Emilia Oyanguren, daughter of mission workers José Oyanguren and Alfonsina Finger, grew up in the town of Castelli, in the Argentine Chaco, among Toba Qom people. Emilia developed a strong interest in photography and moved to Córdoba to study at La Metro Escuela de Diseño y Comunicación Audiovisual (School of Design and Audiovisual Communication). Her final project before graduating in July 2021 took her back to Castelli, where she spent a couple of months with the women of the Qom Lashepi Alpi weaving cooperative. She sat with them, listening and learning about their lives.
She reviewed historic photos and saw that many portrayed the Indigenous people and culture in ways that were used to impose submission. Emilia wrote in her thesis, "In the gatherings, I kept my camera in my backpack, and I took a couple of photographs with my cell phone in an unobtrusive way. I felt the weight of lifting the camera in front of a face, a person, a story and taking photos. Questions began to
arise when I saw that the story I wanted to tell was not mine to tell. How do I achieve a faithful representation of the Toba Qom communities if I am not Toba Qom? How do I show, with photography, who the other person is? How can I approach, through photography, recording the gaze that the other woman has on herself?"
Rather than focusing on taking the photos, Emilia first facilitated a photography workshop with the women. She wrote that she did this, "with the aim of providing visual resources, so that they themselves can insert their own view of their community into the established patterns and to encourage reflection on their own history and customs, leading to the extension of their culture." The Toba Qom women expressed their visual language and creativity both in photos of nature and in portraits of one another.
Toba Qom women in the photography workshop went outdoors to take photos of nature, illustrating their links with the land where they live, their knowledge of the flora and fauna of the Chaco countryside, the medicinal plants and foods, and the raw materials needed for their artisan work. Photo by Emilia Oyanguren.
The women used visual language and creativity to express themselves and their culture in photos like this one, with a hand reaching out to touch pasto de laguna (lagoon grass).
Photo by one of the Toba Qom women in the photography workshop.
They also took portraits of one another, affirming the dignity of each woman. Being part of a collective culture, the Toba Qom put all their photos together, without identifying who took which photo.
As Emilia deepened relationships dating back to her childhood, she began taking a few photos to illustrate the cultural practice of weaving baskets. Toba Qom women traditionally weave during the morning and afternoon, and then, after several weeks of production, they walk with their baskets from house to house and offer their work for sale. To expand their markets and strengthen their economy, the women, with the support of the Junta Unida de Misión (JUM, United Missions Council), started a cooperative, Qom Lashepi Alpi. Emilia shared the following photos, honoring the work of the Qom Lashepi Alpi members.
Dionisia Rodriguez selects the palm leaves that she will use in her artisan work. She harvests the leaves by hand, rolling them until they break off. Photo by Emilia Oyanguren.
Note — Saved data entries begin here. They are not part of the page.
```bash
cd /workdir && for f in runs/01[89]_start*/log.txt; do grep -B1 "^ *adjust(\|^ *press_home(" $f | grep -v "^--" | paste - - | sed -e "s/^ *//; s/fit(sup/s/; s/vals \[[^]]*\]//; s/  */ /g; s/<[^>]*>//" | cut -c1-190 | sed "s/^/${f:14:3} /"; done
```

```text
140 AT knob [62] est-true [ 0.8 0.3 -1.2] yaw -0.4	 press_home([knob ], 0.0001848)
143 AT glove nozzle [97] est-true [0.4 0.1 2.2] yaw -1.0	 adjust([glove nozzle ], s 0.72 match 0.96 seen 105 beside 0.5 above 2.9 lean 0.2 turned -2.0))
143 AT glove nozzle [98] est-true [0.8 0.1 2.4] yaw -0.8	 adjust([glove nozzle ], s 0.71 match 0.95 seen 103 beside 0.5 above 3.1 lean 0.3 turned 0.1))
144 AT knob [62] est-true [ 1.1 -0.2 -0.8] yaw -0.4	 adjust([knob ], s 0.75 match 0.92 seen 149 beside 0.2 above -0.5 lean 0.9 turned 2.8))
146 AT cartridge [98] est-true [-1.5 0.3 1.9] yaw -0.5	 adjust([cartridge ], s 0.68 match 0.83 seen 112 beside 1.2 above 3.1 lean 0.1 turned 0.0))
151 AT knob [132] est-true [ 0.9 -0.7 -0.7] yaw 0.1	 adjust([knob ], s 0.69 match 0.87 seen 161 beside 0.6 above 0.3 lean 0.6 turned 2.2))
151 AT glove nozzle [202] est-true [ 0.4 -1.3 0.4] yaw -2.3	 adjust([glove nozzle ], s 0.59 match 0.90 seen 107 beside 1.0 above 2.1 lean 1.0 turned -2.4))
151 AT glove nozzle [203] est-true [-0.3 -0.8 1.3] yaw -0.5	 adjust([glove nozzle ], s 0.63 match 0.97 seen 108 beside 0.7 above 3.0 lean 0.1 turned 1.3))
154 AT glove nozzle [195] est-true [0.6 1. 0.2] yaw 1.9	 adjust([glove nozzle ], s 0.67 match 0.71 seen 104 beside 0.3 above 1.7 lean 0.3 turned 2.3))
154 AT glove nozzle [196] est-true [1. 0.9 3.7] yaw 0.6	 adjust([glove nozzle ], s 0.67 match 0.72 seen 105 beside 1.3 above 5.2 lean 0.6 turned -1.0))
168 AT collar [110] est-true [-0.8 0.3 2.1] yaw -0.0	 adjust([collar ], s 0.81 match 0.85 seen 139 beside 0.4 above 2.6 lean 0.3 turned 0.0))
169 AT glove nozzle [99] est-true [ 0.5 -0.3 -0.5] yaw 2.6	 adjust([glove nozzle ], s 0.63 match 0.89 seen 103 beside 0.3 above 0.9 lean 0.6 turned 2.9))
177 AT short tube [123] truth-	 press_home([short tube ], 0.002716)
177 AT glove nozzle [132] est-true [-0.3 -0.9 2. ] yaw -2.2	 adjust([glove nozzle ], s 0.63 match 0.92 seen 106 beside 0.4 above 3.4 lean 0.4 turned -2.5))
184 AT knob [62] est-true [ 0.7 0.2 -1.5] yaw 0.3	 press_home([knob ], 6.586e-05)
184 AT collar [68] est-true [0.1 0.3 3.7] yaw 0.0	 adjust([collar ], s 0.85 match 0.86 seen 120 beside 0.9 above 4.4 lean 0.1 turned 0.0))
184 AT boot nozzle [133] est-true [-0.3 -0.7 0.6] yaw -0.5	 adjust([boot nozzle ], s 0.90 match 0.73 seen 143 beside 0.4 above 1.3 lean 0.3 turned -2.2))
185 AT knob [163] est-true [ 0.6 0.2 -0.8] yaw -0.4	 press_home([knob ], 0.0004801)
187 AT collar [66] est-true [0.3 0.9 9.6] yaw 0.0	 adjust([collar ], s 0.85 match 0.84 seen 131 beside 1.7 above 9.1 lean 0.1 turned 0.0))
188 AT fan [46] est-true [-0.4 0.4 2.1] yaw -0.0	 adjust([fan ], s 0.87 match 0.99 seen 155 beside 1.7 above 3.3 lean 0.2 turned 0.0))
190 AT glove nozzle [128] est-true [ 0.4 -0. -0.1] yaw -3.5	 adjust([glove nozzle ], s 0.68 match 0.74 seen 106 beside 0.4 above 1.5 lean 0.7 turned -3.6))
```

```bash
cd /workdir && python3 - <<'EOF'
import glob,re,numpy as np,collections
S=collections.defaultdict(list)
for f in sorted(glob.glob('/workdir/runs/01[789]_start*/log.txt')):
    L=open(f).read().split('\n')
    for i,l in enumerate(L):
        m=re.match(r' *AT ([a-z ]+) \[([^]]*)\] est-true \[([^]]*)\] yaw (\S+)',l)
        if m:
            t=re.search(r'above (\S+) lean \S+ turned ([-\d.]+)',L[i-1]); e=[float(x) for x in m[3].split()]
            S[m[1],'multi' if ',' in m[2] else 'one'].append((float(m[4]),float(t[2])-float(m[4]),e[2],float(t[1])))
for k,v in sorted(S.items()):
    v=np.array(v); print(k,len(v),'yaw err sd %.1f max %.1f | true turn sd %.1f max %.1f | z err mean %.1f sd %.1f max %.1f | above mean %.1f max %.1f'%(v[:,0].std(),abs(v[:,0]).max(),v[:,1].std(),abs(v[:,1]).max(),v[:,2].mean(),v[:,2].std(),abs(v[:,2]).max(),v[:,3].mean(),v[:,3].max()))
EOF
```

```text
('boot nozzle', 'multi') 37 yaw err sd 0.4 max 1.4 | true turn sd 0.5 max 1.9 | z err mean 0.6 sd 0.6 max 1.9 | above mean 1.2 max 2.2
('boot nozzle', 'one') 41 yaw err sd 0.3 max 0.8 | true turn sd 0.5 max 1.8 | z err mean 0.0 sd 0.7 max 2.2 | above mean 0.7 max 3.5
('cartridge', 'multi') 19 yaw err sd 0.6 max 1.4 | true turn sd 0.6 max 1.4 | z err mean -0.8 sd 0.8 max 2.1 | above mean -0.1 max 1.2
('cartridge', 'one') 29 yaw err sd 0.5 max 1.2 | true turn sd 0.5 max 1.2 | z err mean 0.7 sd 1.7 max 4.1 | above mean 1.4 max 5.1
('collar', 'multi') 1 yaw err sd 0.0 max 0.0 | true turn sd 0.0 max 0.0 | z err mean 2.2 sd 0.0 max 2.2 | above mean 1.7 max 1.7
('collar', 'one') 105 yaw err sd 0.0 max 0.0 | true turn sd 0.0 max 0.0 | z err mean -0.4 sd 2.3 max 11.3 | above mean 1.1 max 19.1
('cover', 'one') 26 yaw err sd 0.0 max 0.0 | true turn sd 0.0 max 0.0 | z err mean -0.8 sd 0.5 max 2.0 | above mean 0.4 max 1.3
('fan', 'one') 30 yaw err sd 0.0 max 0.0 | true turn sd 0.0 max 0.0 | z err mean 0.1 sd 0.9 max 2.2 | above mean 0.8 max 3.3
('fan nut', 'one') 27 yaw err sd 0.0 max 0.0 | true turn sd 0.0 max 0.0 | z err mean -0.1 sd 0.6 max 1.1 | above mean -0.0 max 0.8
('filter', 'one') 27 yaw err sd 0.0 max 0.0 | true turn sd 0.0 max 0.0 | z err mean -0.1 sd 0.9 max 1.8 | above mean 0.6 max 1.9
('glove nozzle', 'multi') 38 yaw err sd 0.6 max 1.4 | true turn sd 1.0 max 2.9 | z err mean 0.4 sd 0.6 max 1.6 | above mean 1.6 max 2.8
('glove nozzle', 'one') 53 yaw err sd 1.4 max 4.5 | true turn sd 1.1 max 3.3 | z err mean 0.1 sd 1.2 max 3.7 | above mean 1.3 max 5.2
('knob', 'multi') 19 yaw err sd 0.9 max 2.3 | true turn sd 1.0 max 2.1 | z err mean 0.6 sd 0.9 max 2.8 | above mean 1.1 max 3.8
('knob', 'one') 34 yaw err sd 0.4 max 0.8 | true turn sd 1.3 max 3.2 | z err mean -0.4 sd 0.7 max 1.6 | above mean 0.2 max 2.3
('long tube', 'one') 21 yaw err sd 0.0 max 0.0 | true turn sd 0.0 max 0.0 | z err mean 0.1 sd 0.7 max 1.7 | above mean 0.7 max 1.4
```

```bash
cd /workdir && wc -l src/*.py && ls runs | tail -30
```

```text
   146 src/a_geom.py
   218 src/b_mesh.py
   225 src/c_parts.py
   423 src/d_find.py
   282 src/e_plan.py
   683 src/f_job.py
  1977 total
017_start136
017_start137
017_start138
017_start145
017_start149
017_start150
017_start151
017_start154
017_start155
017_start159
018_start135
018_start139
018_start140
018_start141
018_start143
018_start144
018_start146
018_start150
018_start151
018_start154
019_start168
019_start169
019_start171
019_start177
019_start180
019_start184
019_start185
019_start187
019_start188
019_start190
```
María Adolfo sits on her patio, weaving a basket by hand. She spends each afternoon outside weaving until the sunlight is gone. Photo by Emilia Oyanguren.
Urbana Guaipo begins to weave a breadbasket in the meeting place in which women from the Qom Lashepi Alpi cooperative gather and work together, preserving an important cultural practice, while improving their own economic well-being. Photo by Emilia Oyanguren.
Emilia summarized, "This photography project was developed collectively, as Indigenous women interacted with me and I with them. The exchange of knowledge opened the way to bring together different views and cultures, with the intention of learning from one another, thus producing a relationship on equal terms. At the same time, this photographic series does not end here but rather continues in its course of interaction."